Я так менторски, обособленно пишу об актерах, как будто бы я не из их числа. Все это есть, конечно, и во мне. Я также принимаю правила игры, предложенные случаем, и также полностью растворяюсь в предложенной обстановке: со скучными людьми я банально скучна, с умными — стараюсь быть умной или, от противного, — наивной дурочкой и т. д. Почти всегда подыгрываю.
Преображение. Это слово мне подсказал С. А. Ермолинский, которому я жаловалась на нестабильность своего характера, из-за чего меня никогда никто не узнает, даже из близких знакомых. Так, видимо, душевное состояние полностью меняет и внешность. У меня, даже выработался комплекс — спрятаться за очками, за взглядом в сторону; не здороваться первой из-за боязни натолкнуться на отчужденный взгляд — «мы с вами не знакомы». Сергей Александрович со мной согласился и сказал, что тоже не узнает меня и тогда, когда встречается случайно (как Пьер Безухов не узнал Наташу, в которую был даже влюблен, но которую не ожидал увидеть), и тогда, когда ждет меня в гости и знает, что приду именно я, но всегда загадывает с Татьяной Александровной, своей женой: «В каком обличье на этот раз придет к нам Алла?»
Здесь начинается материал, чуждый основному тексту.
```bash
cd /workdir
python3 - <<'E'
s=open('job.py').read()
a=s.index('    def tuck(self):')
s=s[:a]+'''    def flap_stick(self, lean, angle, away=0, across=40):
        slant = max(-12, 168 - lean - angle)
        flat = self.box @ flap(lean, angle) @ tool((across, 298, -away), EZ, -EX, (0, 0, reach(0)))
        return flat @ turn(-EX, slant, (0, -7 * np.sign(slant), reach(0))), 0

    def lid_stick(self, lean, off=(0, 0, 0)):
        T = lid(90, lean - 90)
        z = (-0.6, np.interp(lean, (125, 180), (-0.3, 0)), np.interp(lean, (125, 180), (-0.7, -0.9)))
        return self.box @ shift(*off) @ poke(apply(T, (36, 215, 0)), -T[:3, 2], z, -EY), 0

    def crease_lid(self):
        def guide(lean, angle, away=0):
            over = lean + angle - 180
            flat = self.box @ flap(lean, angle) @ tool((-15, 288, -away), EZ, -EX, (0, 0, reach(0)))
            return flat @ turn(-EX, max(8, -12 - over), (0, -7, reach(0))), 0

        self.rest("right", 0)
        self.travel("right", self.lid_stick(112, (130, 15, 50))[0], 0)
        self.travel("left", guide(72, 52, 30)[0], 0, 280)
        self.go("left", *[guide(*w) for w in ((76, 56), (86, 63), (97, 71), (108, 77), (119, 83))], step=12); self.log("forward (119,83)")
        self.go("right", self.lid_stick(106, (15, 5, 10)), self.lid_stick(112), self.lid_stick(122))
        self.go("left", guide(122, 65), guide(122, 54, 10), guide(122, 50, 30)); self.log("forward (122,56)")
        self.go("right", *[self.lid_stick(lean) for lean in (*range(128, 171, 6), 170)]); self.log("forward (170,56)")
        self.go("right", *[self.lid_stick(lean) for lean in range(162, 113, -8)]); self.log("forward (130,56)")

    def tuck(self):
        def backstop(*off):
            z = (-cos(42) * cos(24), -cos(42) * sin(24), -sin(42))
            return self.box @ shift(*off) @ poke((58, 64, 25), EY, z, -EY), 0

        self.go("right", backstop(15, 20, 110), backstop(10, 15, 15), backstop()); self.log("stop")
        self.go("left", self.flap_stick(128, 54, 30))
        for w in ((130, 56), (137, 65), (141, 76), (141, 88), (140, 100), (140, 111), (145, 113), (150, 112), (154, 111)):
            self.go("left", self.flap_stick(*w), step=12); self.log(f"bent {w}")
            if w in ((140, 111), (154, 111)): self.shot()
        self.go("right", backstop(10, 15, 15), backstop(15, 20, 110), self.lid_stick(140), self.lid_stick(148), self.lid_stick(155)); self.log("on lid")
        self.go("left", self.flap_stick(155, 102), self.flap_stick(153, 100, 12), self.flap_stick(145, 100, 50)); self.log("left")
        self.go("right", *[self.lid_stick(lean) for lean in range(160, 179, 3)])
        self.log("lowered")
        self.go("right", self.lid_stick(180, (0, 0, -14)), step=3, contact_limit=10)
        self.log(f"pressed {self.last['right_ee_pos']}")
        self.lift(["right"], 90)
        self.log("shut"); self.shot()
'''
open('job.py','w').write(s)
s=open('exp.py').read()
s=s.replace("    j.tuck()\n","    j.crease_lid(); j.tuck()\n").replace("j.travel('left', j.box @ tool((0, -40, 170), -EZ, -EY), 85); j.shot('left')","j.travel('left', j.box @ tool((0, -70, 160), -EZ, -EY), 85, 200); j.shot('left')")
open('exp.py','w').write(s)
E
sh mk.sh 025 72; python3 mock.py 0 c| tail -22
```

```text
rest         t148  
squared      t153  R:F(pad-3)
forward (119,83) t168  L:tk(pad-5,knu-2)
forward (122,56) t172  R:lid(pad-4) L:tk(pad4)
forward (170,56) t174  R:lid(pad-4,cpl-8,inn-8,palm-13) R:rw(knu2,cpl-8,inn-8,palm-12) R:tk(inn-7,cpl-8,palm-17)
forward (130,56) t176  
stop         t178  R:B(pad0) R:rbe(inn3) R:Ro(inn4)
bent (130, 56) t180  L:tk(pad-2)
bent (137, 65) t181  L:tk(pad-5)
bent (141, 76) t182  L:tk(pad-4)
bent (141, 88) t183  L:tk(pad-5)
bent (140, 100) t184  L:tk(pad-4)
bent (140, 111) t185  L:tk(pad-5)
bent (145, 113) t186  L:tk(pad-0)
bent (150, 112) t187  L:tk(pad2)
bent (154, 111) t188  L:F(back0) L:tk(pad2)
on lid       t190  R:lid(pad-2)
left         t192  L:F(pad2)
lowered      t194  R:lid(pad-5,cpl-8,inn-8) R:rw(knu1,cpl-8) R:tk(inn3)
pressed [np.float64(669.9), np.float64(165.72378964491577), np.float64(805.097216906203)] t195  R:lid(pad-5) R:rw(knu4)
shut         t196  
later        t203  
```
На каком-то этапе актерской работы я, видимо, растеряла свою суть, освободилась от роскоши стабильного характера. Для профессии — это хорошо, наверное. Легче. За последние годы я не повторила ни разу в своих ролях какую-нибудь одну черту. Все роли по средствам выражения разные: Раневская в «Вишневом саде», Василиса Мелентьевна в «Деревянных конях», Потаскушка в «Бегстве мистера Мак-Кинли», Прасковья Михайловна в «Отце Сергии», герцогиня Мальборо в «Стакане воды», «Федра» у Цветаевой, Маша в «Трех сестрах», Марина Мнишек в «Борисе Годунове» и т. д.
В жизни же, в быту, в общении с людьми это отсутствие стабильности мне очень мешает. Хотя, конечно, и в жизни у меня есть три-четыре определенные маски, которыми я пользуюсь в похожих ситуациях.
Я так завидую людям, которые всегда и везде остаются собой. В этом есть, конечно, какое-то упрямство, несгибаемая воля, доля эгоизма, нежелание меняться ради другого человека или обстоятельства, но рядом с такими людьми чувствуешь себя спокойнее и защищеннее.